Most obviously the mock-generated version has an abstraction for Progress, while in the approved version, the progress seam is introduced by overriding the println method. This forces the implementation to be an open class - in Java you wouldn’t notice this, but in Kotlin classes are final by default (probably my biggest beef with the language). The Progress interface is undoubtedly nicer than the plain-old-println in the approved version, and a consequence of being made to think about the relationship between the refresher and reporting progress while we were writing the spec in the test. We could have introduced the interface in the approved version, but didn’t have to in order to test it, so we came down on the side of pragmatism. This pragmatism also explains the nasty hiding of the println global function by a method - obviously we were originally just printing to the console, and the override gave us a dirty way to capture that output into the approved file.

More subtly, while both versions have an interface, ICanIndexJournals, to allow us to introduce selectable indexing behaviour, the mocked version introduces ITellYouAboutJournals, whereas the approved version is able to use the production Journals implementation. This introduction of interfaces just to facilitate testing is common, if controversial. Mockista’s argue that it introduces seams that better express the structure of the problem, and can aid extensibility and reuse. Countering that is the introduction of complexity that is not actually solving todays’ problem, and the difficulty finding a different name for the interface to a thing from its default implementation - should it be IIndexer / Indexer or Indexer / IndexerImpl. Since discovering the IAmAnInterfaceNameThatTellsYouWhatIDo convention I’m more delighted by the opportunity for whimsy than bugged by the two names, but you may disagree.

By the way, if you’re wondering why both versions pass the journals and indexer into the refresh method rather having them as fields, it’s because in the actual code we want to rebuild them from scratch when we reindex (once a month or so) to avoid having any state lying around between runs.

Comparing the Tests

If the implementation is largely the same, the tests differ wildly:

  • The mock test runs very much faster
  • The approvals test combines all the things that it is verifying into one test, the mock test shows what happens
  • The details of the behaviour of the refresher are hidden inside in the approved file, and even then require interpretation. The mock makes the behaviour clear in the test.
  • The mock test is able to show the behaviour of the code in the face of exceptions, the approvals test doesn’t. I suppose it could, but it would complicate things quite a bit.
  • The approvals test exercises the Journals code against the real API, at least on its first run.
  • The approvals test relies on HTTP caching magic, the mock test on JMock magic.
  • The mock test took and implementation took half a day, perhaps longer than expected because I was working with a new pair.

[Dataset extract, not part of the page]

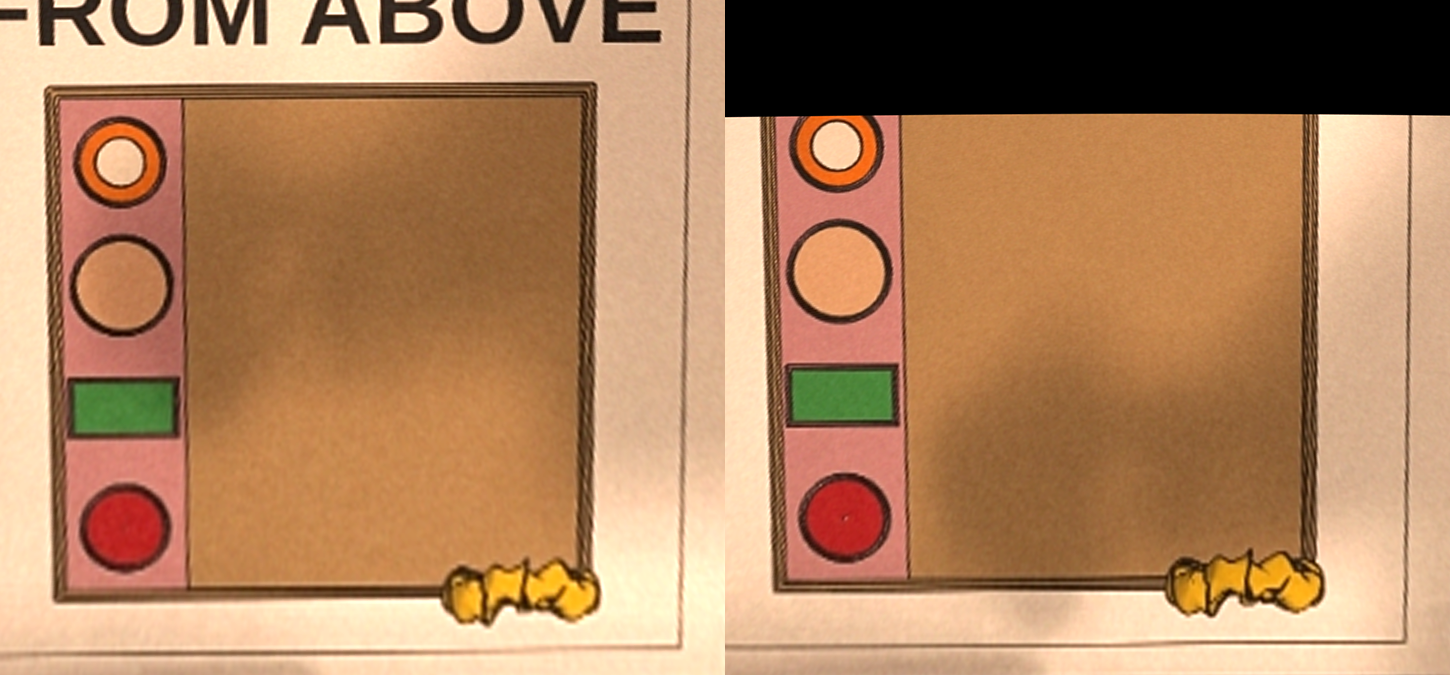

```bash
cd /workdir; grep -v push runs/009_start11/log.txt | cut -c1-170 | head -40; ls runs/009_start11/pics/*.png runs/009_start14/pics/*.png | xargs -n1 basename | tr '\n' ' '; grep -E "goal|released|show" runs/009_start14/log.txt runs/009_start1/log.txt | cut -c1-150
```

The approvals test and implementation took maybe an hour, but would have been longer had the HTTP caching not already been in place.

You’ll have probably made up your mind which you prefer by now, but I’m still on the fence. The JMock test seems a lot more valuable in showing the behaviour of the code, but it doesn’t tell you anything you couldn’t get by looking at the actual implementation for 2 minutes. It will tell you if a change to that implementation changes its behaviour, but because it’s a strict unit test, won’t tell you if changes to any of its collaborators will change its behaviour. The approvals test is pretty useless at telling you what the code does, but that doesn’t matter if you can work it out in 2 minutes, and it will fail if changes to Journals or some of its dependencies change what it tries to index.